Good Book Hunting, Saturday, October 23, 2021: ABC Books

Yesterday, we stopped at ABC Books for a book signing since we were in the area (well, an hour away in Wheatland, Missouri, for a cross country meet). I was pleased the meet was not delayed so long that I could not make the afternoon book signing. We actually got there, still cold and wet (going on five hours of being cold and wet), right as the signing started, actually, so the authors were talking with some other fans and blocking the way to the martial arts books, so I could not complete my regular circuit.
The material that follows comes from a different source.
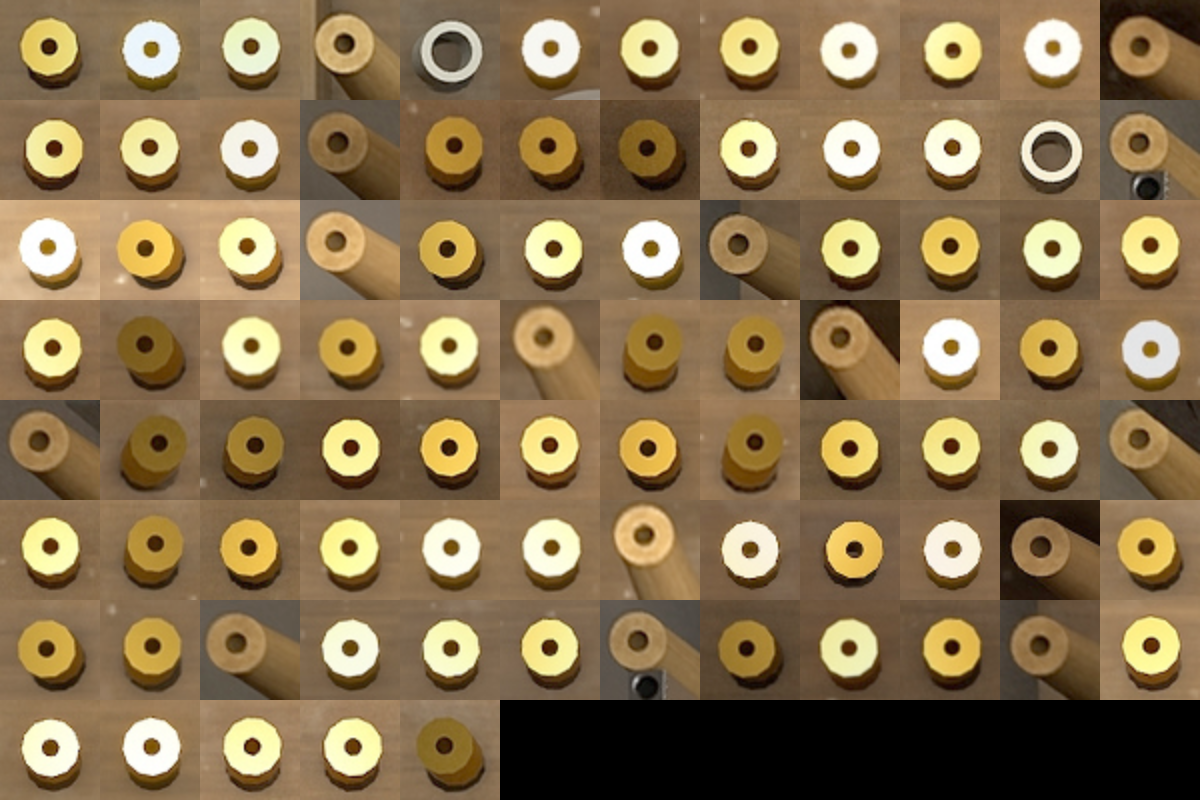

I wanted to get home, so I did not linger, but I did pick up a couple of things to read by the warm fire.

I got:

  • The signing authors’ book, Ozarks Hillbilly: Stereotype and Reality by Tom Koob with Curtis Copeland, a study with anecdotes about the archetype. Hopefully more anecdotal than academic.
  • Horizons and Landmarks, a 1911 collection of poetry by Sidney Royse Lysaght. From 1911, not about the gun.
  • Fugitive Blues, a chapbook by Debra Kang Dean published by Moon City Press who has recently rejected some of my new poetry. Not that I will let my bitterness affect my review. If it’s contemporary poetry, I shall be cranky about it anyway.
  • At The End of the Rainbow by Mary Morley Gunn, vintage grandmother poetry comb-bound from 1974.
  • I Once Gazed At You In Wonder by Jan Heller Levi which is a hardback collection of poetry from 1999.
  • Everything You Need to Know About Philosophy, an entry in the Pocket Professor series by Steve Herman, Ph.D., with Gregg Stebben. It will go along with the Giants of Philosophy audiocassettes I’ve been listening to, and it will augment what I have learned there or, if it’s too contemporary, make me angry. It’s shorter than the Copleston History of Philosophy series, anyway.

I won’t go into how much I spent since I’m moving out of the cheapest books that Mr. and Mrs. E. have to offer, but they’re not the really nice collectibles that they have that I hope to get with gift cards some day. At the end, though, I would probably be better off just buying the bookstore in toto instead of a little at a time. Perhaps then I would limit myself to taking a book or two at a time when I’m looking for something to read instead of buying five or ten to put on my shelves and then read one or two before I’m back again.